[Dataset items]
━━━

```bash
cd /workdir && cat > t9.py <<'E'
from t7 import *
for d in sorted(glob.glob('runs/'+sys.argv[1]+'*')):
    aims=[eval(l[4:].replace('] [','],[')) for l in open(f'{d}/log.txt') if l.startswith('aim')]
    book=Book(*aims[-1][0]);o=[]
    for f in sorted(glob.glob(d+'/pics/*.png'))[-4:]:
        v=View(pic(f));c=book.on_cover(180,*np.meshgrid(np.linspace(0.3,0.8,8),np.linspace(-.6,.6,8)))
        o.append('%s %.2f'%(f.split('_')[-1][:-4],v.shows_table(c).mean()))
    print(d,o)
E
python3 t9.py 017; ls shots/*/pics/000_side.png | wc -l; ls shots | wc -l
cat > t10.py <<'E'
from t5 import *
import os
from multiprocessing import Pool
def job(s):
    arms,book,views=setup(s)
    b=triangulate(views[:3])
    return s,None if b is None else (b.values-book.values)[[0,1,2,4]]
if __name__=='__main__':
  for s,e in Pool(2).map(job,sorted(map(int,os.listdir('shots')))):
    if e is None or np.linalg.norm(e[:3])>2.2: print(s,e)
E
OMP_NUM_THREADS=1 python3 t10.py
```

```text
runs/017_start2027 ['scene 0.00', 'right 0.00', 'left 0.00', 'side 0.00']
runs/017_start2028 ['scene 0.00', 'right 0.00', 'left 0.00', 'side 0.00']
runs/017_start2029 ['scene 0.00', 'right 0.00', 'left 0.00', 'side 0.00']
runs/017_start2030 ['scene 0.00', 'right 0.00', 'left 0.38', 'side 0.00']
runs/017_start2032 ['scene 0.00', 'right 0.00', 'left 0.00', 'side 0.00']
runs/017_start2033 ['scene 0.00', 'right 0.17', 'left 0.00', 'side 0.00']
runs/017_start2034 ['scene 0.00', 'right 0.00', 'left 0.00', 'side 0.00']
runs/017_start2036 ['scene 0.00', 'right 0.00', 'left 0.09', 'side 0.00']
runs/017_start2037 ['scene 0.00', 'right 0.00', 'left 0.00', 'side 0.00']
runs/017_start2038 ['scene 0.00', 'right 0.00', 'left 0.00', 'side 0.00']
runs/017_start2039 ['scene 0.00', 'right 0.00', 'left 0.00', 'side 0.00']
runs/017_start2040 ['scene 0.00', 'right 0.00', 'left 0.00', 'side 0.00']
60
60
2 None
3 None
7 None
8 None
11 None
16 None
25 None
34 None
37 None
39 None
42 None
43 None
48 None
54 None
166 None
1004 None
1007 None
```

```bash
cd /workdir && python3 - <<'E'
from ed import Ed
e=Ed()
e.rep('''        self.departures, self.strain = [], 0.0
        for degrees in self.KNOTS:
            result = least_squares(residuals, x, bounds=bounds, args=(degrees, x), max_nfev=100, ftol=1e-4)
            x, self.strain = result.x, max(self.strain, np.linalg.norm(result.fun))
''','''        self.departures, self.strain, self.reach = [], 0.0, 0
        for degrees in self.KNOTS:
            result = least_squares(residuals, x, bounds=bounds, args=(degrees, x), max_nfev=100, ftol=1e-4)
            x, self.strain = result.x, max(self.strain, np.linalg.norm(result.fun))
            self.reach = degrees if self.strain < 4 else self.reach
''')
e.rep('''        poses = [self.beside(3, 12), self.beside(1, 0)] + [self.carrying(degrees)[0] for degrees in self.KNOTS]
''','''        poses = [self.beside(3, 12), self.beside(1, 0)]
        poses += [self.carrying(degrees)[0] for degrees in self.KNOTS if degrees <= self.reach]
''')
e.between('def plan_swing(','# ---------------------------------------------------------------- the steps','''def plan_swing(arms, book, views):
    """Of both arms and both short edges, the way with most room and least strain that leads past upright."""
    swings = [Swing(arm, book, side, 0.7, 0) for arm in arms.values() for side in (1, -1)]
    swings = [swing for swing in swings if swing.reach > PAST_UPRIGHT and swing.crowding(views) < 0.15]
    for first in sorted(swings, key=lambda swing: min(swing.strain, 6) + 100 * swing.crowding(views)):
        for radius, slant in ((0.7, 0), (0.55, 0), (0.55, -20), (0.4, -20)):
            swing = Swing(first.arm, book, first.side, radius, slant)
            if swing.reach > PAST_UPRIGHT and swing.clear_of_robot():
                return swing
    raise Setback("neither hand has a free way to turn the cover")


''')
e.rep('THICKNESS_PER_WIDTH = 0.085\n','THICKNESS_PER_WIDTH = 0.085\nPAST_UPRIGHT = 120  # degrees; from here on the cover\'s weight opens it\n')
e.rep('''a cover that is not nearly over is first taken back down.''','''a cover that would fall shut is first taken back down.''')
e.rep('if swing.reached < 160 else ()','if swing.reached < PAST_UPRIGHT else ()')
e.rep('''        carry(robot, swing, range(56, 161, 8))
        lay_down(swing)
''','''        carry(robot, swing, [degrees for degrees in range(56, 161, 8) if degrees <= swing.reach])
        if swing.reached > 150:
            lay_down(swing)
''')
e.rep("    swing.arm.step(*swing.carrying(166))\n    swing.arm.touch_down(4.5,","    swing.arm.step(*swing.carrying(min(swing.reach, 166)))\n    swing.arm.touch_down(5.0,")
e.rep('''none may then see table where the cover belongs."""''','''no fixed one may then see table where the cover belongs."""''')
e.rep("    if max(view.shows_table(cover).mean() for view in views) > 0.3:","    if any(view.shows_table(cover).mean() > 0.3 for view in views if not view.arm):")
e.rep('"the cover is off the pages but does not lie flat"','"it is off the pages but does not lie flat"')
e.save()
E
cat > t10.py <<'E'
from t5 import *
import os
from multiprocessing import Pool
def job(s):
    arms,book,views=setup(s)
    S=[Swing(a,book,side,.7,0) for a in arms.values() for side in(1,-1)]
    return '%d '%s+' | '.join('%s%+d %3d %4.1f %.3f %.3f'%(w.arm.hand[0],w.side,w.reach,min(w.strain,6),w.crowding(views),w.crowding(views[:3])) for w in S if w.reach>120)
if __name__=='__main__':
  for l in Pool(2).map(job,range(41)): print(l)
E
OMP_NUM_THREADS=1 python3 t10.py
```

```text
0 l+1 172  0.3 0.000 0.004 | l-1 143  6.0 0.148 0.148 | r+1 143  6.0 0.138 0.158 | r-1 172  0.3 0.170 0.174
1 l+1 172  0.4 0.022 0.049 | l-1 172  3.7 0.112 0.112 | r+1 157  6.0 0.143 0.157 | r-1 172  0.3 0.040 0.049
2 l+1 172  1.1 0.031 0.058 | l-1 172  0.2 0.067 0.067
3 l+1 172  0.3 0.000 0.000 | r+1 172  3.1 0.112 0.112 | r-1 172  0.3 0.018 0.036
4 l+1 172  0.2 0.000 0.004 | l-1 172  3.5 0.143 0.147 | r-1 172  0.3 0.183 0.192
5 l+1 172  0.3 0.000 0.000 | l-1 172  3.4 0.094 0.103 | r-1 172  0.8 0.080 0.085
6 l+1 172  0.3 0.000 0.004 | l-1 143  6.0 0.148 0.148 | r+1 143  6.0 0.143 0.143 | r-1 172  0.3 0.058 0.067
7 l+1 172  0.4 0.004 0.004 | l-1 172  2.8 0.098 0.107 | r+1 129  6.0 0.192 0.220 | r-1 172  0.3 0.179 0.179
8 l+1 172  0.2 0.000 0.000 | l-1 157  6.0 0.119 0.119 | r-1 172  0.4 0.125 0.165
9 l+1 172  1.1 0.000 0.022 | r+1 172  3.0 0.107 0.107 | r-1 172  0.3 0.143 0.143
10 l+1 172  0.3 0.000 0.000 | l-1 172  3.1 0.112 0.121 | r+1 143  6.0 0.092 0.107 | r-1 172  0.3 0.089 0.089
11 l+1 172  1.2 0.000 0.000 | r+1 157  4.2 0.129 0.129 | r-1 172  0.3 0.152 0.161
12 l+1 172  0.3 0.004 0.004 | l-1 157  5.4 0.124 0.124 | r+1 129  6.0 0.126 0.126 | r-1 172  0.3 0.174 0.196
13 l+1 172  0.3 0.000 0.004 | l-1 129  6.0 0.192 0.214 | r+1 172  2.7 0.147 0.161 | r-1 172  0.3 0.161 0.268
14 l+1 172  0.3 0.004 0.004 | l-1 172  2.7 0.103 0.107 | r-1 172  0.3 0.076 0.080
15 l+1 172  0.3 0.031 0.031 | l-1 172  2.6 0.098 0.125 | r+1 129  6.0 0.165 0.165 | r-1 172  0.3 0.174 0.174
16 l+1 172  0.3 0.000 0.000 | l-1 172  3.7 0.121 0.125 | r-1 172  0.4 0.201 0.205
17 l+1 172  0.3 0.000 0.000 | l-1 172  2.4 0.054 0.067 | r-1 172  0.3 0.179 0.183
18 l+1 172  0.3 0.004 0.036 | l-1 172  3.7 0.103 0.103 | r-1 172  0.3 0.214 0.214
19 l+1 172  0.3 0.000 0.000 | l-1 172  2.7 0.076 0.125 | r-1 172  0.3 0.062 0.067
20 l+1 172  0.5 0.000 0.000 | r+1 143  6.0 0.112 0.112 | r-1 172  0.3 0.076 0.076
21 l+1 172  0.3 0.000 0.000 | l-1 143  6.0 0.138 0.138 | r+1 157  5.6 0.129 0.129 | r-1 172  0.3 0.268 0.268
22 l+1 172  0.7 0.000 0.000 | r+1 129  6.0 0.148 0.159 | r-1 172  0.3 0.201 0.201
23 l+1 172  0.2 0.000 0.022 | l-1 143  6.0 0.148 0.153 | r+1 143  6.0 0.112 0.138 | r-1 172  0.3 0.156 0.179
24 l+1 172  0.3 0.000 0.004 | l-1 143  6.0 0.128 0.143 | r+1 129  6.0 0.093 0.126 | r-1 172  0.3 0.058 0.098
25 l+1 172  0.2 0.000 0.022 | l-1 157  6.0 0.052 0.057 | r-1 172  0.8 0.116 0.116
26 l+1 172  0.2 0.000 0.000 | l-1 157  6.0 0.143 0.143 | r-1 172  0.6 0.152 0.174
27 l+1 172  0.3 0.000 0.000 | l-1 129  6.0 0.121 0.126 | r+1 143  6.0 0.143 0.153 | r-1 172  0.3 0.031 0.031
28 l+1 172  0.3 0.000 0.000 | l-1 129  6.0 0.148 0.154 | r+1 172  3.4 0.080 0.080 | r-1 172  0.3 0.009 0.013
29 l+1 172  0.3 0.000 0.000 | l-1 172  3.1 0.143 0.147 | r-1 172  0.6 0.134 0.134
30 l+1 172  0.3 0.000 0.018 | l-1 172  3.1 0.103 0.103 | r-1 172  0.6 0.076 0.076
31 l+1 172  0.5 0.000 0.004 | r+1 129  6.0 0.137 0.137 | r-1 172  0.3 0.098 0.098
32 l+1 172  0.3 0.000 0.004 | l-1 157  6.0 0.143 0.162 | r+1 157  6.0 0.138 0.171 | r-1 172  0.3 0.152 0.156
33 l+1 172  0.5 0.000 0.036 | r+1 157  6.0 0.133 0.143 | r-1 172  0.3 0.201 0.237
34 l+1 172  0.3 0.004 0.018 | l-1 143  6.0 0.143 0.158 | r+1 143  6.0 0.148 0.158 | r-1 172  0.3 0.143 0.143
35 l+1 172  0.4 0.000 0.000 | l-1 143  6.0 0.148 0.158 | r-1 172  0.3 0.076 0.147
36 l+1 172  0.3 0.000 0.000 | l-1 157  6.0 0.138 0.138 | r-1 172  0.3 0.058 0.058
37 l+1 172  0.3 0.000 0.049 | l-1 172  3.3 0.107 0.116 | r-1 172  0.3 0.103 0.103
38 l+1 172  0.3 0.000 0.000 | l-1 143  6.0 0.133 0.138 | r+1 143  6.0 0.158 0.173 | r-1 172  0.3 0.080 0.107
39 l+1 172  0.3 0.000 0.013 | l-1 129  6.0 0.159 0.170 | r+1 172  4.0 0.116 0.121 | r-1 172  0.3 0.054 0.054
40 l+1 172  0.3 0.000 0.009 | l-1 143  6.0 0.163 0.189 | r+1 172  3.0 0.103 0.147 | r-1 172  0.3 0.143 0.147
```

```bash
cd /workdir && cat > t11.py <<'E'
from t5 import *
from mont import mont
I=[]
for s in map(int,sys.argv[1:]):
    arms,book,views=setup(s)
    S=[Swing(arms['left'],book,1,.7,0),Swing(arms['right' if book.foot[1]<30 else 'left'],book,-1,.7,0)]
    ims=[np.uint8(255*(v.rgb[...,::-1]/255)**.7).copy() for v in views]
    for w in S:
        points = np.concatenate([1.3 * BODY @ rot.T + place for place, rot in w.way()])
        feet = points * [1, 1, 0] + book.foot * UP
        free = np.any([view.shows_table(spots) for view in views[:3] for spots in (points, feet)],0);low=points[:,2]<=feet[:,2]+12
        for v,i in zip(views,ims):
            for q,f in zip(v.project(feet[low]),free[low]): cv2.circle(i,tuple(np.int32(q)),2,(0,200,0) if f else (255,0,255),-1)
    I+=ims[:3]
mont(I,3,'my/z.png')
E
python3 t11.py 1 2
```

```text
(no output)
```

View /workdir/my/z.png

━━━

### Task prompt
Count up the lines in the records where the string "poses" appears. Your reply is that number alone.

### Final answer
3